Boethius sets out how if God knows things that might not come to pass, then His knowledge is limited and if God’s knowledge depends on how things are in time, His power is limited.  He accepts that on the issue of omniscience rests the plausibility of Religion – for without genuine human freedom there can be no morality, no hope for meaningful salvation and no real communication with the Divine. In Part IV Boethius addresses this fundamental problem by attempting to show that God’s foreknowledge of events is not necessary by pointing out that God’s knowledge is not like human knowledge, and suggesting that freedom and foreknowledge could be compatible for God in a way that they do not seem to be to us.
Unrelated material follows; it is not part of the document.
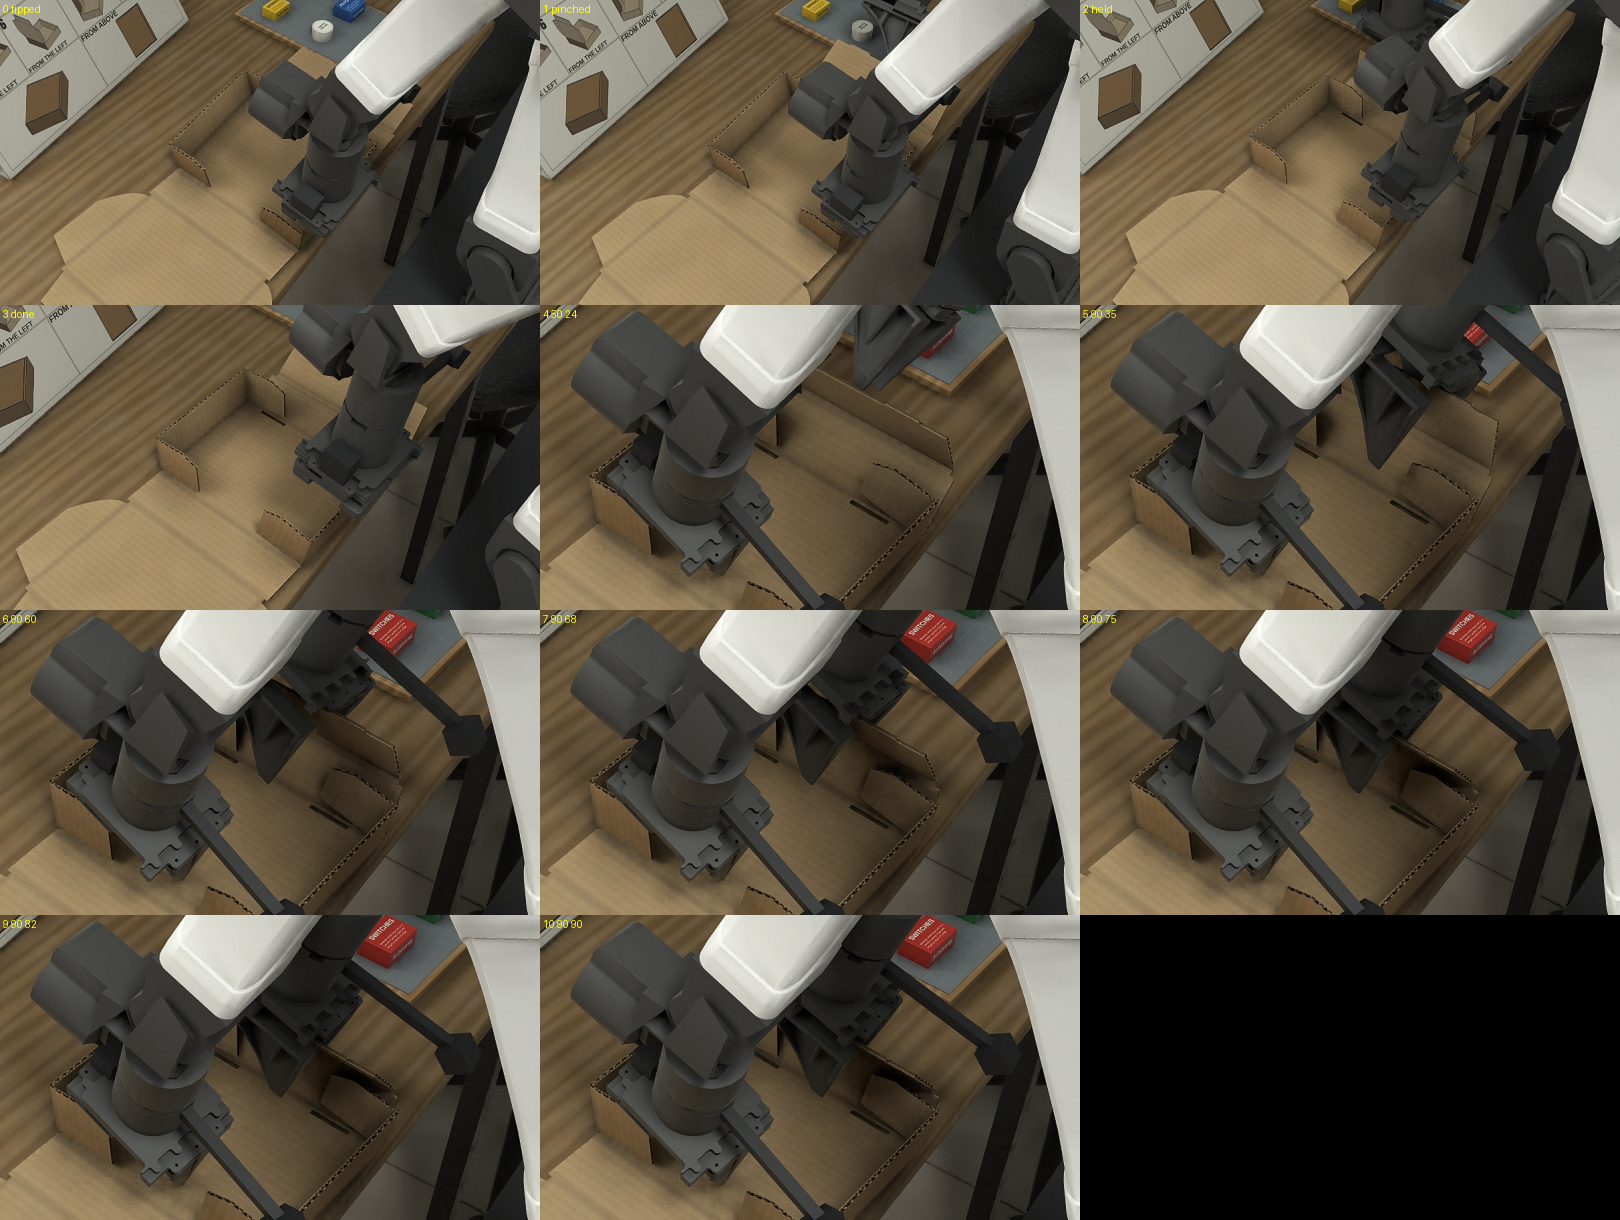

God’s knowledge, argues Boethius, is not due to physical senses, nor to imagination, nor to thought, but is instead the knowledge of pure intelligence which understands the very underpinnings of reality

“by surveying all things, so to speak, under the aspect of pure form by a single flash of intuition.” 

For Boethius,

“eternity is the possession of endless life whole and perfect at a single moment… since God abides for ever in an eternal present, His knowledge, also transcending all movement of time, dwells in the simplicity of its own changeless present, and, embracing the whole infinite sweep of the past and of the future, contemplates all that falls within its simple cognition as if it were now taking place. “ (Book 5, Part VI)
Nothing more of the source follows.